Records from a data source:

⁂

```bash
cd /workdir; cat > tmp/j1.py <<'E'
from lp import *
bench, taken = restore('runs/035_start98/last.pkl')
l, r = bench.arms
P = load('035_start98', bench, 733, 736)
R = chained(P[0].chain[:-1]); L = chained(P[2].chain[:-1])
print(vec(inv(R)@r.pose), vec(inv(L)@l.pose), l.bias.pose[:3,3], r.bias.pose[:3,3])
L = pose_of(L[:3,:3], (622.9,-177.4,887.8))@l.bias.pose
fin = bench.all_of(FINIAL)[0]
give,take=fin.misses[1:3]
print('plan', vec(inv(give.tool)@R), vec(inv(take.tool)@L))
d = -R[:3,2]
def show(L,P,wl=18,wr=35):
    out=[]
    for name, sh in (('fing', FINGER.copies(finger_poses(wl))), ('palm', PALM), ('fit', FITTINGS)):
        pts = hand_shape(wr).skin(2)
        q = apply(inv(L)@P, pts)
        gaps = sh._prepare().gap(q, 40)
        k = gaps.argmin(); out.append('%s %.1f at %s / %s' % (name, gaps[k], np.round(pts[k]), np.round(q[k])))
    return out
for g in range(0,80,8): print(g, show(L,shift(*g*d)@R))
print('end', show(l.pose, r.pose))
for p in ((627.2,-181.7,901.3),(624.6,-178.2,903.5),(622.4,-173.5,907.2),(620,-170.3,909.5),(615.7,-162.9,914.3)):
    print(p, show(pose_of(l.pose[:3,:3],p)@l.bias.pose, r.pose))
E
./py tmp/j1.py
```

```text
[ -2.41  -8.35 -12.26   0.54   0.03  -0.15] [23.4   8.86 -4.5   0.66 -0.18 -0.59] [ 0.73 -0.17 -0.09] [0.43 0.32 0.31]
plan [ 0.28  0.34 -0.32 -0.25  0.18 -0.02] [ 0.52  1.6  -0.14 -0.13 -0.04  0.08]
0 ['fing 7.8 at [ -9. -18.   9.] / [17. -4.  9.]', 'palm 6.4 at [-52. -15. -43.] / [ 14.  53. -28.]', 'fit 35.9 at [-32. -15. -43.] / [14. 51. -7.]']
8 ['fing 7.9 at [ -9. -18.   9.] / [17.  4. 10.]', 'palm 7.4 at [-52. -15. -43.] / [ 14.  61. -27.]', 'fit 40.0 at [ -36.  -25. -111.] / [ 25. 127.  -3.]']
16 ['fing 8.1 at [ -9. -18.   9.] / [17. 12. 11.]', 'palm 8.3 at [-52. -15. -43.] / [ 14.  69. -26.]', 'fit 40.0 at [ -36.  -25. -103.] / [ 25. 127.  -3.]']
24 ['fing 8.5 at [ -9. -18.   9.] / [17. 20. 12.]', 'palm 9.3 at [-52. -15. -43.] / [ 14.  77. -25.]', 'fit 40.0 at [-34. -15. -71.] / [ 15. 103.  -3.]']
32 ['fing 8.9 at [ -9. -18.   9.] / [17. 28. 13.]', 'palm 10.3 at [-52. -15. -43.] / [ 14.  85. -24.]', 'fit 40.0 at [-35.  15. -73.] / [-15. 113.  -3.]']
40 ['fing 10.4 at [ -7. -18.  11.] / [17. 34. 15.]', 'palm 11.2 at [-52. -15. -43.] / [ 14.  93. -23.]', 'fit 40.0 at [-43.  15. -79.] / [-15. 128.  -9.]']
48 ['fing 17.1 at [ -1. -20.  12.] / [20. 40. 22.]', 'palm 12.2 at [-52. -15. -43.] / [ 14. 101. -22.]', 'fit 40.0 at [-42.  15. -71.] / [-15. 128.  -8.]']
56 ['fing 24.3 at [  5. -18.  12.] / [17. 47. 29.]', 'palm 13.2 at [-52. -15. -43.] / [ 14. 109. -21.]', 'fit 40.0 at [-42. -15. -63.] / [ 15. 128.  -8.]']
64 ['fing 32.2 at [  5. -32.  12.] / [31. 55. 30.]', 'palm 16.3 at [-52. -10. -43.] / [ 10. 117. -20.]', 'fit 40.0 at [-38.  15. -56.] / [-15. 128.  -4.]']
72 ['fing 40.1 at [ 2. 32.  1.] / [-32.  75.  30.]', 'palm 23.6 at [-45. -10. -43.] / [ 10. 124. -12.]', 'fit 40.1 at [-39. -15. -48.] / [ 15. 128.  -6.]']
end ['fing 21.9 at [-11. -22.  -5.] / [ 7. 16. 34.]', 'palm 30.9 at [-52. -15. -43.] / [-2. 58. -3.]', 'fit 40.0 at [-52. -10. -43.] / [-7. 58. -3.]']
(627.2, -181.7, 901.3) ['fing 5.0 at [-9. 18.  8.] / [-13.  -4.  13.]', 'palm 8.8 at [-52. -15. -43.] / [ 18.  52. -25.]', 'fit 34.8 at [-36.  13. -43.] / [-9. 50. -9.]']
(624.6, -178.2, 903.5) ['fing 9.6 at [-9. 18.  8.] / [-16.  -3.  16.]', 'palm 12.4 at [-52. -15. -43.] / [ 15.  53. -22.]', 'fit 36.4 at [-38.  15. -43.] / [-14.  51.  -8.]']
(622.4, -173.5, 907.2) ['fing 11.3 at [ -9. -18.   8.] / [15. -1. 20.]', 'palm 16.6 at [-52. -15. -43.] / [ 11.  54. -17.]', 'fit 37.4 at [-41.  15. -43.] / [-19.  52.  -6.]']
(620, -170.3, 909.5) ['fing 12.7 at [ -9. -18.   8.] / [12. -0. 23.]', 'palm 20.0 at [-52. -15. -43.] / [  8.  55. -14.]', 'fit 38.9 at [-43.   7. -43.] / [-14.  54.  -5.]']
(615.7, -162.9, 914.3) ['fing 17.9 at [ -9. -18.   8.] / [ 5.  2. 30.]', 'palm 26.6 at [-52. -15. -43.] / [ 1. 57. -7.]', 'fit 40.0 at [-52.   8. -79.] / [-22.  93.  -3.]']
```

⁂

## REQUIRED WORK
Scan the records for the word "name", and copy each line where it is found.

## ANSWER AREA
    for name, sh in (('fing', FINGER.copies(finger_poses(wl))), ('palm', PALM), ('fit', FITTINGS)):
        k = gaps.argmin(); out.append('%s %.1f at %s / %s' % (name, gaps[k], np.round(pts[k]), np.round(q[k])))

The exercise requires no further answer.